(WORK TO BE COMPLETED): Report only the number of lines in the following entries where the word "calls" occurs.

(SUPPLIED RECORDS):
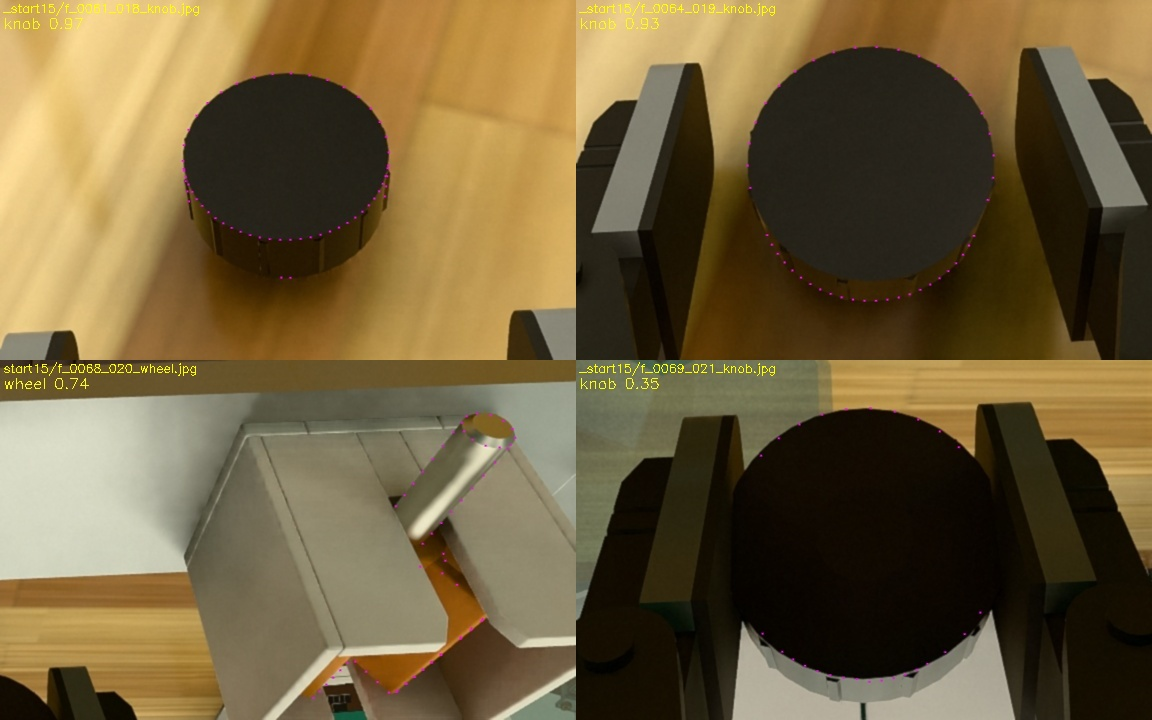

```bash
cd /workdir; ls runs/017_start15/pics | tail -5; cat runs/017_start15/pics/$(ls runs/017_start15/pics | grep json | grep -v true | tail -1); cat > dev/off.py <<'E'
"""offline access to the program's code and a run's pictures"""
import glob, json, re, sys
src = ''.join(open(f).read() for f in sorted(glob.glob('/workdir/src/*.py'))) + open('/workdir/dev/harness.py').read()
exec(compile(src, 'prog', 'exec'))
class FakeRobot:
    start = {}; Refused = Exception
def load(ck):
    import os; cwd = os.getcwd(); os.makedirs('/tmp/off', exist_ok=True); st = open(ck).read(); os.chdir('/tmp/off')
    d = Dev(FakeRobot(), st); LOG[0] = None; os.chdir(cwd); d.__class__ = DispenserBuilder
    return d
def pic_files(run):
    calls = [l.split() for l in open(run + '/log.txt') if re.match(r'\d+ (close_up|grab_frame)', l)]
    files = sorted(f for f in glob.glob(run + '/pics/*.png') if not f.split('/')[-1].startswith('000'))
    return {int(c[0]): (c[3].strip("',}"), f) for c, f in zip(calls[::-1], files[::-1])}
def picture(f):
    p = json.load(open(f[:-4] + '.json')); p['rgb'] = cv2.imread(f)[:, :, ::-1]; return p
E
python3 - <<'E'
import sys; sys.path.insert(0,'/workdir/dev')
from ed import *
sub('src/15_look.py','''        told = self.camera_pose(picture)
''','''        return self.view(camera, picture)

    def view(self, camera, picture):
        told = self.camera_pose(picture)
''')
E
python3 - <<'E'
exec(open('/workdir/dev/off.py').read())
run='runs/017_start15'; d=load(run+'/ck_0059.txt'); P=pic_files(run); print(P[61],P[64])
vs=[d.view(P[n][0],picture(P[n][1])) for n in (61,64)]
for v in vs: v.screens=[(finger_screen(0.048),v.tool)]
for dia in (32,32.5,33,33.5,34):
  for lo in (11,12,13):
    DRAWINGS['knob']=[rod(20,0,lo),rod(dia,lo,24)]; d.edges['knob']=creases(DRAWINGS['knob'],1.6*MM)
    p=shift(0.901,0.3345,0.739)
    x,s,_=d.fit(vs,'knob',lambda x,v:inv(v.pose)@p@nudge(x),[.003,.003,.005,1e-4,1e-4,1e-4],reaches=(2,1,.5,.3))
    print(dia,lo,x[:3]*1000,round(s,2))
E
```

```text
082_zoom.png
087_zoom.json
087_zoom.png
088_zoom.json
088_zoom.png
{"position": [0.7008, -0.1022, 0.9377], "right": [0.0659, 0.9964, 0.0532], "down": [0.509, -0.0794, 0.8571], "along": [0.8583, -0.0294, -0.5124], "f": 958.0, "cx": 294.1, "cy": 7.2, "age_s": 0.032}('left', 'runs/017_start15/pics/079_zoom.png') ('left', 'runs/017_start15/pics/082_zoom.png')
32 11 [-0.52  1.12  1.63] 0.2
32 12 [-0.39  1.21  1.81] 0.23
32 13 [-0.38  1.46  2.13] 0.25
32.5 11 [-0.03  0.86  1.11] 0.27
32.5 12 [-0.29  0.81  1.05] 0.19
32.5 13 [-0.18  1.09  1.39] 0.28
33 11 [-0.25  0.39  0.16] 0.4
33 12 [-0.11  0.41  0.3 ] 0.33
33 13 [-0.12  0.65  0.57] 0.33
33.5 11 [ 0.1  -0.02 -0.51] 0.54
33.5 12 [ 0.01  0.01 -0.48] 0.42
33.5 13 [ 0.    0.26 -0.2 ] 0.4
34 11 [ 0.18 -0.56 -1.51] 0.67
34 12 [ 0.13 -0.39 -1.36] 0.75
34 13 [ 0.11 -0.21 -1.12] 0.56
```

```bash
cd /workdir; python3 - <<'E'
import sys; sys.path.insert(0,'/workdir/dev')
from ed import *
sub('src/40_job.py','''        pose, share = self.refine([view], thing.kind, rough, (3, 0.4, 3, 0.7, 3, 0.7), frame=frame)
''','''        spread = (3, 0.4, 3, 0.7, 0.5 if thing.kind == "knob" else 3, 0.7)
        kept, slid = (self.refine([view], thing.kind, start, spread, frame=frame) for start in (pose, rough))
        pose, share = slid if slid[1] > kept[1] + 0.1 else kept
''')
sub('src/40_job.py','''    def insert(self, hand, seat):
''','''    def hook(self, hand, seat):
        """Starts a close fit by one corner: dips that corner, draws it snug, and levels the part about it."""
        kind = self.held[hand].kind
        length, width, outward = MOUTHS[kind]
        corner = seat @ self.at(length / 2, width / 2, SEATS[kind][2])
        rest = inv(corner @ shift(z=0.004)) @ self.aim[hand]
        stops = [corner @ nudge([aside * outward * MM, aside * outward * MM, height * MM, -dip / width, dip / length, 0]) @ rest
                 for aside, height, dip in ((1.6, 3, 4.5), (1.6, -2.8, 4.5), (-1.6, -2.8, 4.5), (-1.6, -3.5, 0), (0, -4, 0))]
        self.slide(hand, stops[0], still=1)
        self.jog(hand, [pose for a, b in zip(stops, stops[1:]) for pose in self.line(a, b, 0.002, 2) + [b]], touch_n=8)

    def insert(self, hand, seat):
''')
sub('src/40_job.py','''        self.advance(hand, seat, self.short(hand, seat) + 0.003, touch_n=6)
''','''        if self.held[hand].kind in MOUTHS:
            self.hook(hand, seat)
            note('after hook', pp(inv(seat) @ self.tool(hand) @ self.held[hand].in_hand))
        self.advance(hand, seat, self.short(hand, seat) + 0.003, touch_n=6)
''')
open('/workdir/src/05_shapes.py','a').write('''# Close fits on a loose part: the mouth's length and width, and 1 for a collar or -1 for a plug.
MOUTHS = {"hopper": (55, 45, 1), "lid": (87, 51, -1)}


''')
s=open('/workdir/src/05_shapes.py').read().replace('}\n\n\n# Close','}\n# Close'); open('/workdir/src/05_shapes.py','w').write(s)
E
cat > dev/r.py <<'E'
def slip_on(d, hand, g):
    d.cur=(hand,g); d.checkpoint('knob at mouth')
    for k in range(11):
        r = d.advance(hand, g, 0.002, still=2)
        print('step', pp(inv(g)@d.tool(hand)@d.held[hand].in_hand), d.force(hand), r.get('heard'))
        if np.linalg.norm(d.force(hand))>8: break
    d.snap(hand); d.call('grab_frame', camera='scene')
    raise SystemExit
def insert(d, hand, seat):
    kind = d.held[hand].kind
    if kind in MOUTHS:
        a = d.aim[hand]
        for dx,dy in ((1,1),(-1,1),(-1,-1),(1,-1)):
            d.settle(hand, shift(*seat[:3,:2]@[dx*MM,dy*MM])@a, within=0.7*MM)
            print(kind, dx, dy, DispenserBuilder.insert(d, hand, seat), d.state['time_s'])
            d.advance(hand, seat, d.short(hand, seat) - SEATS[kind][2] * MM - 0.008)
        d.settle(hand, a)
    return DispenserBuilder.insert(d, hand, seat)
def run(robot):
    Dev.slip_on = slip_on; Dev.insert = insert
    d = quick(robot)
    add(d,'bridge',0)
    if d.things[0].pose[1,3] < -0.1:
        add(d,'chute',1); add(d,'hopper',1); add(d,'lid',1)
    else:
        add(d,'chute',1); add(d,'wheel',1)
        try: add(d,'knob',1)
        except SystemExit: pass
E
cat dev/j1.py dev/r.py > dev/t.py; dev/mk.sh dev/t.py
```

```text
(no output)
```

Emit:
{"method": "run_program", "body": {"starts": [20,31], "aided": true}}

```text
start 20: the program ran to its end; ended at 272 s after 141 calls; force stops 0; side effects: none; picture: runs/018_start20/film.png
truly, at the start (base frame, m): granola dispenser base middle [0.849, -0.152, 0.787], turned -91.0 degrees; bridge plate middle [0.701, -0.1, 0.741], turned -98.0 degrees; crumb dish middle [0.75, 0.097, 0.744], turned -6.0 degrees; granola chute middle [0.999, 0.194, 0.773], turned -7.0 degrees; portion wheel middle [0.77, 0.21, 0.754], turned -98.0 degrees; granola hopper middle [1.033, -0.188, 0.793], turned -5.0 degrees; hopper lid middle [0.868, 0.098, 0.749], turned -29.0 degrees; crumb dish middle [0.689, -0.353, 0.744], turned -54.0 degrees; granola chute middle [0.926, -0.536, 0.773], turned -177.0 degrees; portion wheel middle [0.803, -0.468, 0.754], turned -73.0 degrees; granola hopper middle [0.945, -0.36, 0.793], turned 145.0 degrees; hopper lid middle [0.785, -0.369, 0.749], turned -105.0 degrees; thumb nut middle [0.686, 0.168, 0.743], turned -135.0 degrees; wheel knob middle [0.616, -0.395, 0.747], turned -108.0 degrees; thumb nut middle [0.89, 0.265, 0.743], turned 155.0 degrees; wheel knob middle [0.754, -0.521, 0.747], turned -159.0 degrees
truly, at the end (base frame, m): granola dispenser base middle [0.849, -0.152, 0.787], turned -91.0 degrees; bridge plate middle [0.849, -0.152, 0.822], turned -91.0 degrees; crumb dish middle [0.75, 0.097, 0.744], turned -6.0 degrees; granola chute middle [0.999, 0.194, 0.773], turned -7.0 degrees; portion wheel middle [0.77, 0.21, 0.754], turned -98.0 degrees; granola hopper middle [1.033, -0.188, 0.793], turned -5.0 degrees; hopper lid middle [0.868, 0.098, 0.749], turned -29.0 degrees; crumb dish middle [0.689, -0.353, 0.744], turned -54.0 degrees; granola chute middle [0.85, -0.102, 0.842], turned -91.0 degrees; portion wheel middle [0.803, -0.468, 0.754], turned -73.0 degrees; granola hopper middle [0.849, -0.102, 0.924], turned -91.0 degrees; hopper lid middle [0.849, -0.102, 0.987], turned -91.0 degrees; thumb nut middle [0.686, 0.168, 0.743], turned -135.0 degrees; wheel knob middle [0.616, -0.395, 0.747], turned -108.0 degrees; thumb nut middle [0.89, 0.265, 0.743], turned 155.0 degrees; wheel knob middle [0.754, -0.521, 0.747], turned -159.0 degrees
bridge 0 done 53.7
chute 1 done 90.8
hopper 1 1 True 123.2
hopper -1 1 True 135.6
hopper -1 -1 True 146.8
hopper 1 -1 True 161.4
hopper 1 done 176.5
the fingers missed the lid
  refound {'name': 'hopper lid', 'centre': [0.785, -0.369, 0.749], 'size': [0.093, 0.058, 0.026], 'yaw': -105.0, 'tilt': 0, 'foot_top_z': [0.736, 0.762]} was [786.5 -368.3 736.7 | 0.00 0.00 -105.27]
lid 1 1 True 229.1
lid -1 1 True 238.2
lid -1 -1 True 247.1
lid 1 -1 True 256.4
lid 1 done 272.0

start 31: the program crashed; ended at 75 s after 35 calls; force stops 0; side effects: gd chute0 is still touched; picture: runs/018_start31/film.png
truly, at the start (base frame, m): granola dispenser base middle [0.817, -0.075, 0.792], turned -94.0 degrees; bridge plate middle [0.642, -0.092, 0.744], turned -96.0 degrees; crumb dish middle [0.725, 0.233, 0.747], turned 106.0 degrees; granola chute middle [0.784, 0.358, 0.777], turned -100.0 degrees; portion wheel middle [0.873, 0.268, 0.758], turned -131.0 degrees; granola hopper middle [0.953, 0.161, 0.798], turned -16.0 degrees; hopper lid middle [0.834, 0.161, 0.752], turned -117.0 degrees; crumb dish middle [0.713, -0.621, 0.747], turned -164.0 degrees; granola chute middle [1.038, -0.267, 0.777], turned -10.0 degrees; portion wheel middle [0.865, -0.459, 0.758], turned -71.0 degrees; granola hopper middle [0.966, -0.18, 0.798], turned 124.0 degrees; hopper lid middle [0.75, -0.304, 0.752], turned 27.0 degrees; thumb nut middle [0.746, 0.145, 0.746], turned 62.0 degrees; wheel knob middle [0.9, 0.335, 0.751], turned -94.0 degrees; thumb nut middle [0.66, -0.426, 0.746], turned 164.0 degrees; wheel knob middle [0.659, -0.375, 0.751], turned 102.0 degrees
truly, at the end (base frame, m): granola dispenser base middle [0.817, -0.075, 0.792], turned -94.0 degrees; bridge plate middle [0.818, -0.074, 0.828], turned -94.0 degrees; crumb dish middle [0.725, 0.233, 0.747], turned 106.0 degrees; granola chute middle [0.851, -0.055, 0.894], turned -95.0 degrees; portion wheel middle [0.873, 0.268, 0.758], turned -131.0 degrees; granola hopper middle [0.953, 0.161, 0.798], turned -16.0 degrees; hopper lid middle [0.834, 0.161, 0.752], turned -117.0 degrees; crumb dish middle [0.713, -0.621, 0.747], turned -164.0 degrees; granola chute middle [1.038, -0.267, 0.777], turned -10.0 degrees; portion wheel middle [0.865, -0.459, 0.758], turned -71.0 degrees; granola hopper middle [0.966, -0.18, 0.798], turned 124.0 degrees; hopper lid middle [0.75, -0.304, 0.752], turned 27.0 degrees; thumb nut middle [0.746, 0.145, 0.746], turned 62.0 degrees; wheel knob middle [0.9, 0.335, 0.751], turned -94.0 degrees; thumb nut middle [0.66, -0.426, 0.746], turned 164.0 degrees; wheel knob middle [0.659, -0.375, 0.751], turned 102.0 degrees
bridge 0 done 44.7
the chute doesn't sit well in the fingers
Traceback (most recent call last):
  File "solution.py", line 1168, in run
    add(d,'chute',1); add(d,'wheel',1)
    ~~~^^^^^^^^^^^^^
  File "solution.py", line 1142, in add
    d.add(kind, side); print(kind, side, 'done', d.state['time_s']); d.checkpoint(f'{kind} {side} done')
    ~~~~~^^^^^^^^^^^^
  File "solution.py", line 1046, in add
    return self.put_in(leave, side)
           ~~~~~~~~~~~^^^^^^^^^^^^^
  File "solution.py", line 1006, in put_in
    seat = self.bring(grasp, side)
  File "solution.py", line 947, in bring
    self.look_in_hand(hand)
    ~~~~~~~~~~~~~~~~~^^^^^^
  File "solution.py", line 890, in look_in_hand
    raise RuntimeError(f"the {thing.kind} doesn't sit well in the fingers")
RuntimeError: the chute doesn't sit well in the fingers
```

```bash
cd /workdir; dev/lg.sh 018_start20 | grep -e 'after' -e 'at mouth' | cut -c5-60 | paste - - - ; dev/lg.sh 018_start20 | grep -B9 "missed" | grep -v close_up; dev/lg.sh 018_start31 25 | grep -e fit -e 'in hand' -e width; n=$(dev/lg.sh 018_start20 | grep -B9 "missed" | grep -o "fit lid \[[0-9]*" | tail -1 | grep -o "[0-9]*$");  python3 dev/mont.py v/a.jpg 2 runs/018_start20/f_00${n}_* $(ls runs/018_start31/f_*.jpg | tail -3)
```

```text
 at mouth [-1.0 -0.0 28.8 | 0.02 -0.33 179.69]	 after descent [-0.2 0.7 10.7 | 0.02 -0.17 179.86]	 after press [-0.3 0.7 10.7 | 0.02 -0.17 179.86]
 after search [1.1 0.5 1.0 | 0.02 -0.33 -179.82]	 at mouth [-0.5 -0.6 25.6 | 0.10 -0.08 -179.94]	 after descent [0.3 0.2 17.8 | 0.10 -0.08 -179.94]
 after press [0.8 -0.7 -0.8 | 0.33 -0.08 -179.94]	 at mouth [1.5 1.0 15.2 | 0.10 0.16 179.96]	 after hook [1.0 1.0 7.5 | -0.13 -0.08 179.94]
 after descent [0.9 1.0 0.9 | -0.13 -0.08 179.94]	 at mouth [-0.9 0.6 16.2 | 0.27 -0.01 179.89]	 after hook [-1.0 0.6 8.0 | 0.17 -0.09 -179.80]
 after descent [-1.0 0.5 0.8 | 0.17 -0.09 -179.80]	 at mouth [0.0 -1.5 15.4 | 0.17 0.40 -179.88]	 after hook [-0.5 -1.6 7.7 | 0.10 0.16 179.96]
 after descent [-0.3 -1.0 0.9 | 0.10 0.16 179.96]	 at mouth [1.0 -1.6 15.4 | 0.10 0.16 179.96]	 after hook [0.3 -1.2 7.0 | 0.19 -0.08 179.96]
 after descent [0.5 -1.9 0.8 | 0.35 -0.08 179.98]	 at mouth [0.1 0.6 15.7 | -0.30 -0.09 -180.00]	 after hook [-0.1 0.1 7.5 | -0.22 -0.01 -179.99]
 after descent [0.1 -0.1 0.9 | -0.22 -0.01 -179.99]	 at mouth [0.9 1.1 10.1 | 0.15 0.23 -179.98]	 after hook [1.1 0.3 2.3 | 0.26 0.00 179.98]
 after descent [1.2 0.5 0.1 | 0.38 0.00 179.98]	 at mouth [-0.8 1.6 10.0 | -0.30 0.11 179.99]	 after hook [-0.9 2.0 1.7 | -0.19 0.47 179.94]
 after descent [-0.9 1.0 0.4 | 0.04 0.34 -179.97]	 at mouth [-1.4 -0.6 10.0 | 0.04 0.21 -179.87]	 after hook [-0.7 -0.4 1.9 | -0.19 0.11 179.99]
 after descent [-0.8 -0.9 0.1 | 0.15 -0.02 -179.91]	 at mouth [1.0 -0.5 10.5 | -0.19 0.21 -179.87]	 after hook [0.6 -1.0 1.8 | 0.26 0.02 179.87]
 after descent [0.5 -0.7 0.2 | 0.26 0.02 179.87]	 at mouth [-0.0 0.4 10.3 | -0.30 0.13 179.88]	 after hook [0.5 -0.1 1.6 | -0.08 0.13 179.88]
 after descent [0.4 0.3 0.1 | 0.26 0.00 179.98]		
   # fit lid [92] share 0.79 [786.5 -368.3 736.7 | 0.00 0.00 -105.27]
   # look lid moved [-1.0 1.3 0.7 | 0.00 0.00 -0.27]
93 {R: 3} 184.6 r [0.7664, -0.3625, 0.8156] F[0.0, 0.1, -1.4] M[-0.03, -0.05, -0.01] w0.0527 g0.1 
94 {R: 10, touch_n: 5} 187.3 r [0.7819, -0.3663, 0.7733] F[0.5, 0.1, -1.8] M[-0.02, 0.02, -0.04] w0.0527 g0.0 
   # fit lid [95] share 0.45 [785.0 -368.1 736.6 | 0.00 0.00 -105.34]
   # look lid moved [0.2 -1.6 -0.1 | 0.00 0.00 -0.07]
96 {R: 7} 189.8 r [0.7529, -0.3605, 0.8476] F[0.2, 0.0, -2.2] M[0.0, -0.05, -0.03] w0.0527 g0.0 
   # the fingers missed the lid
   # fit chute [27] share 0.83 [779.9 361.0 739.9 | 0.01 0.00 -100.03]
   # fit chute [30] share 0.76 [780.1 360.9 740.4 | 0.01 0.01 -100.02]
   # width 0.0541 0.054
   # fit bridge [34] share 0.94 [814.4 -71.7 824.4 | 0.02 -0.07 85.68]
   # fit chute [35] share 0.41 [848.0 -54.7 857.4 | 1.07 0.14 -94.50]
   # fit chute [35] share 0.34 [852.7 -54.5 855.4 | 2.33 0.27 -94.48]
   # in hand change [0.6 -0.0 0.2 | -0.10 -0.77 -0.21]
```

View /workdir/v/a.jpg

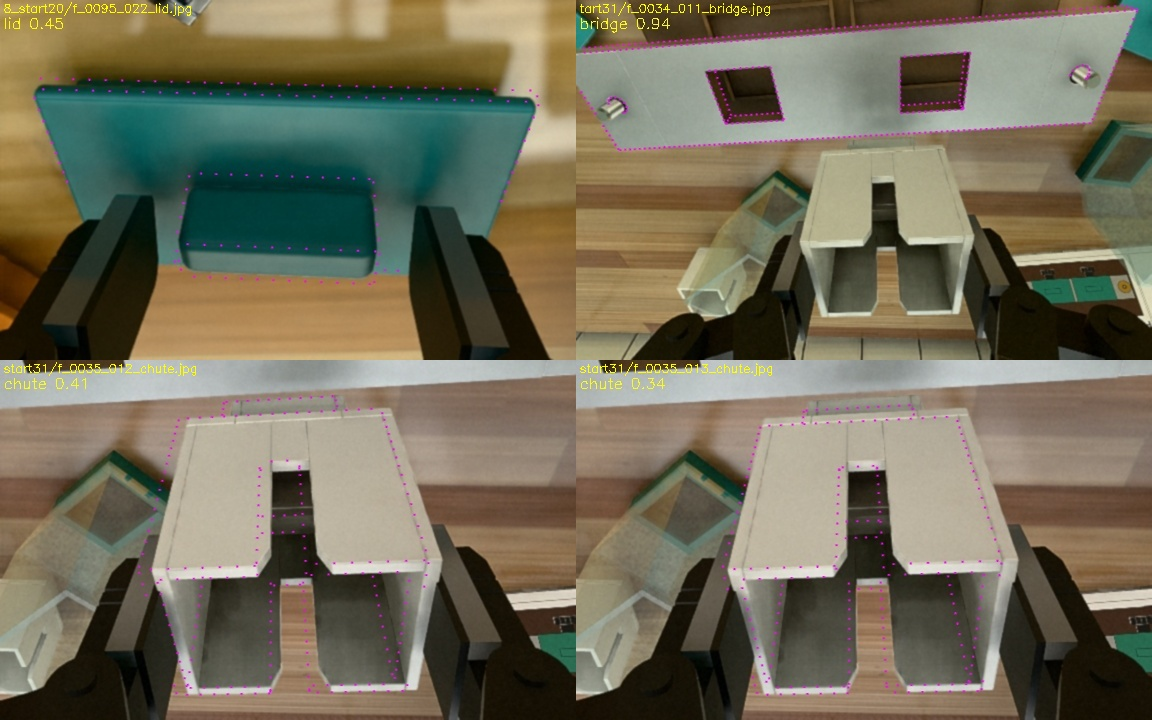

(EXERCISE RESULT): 4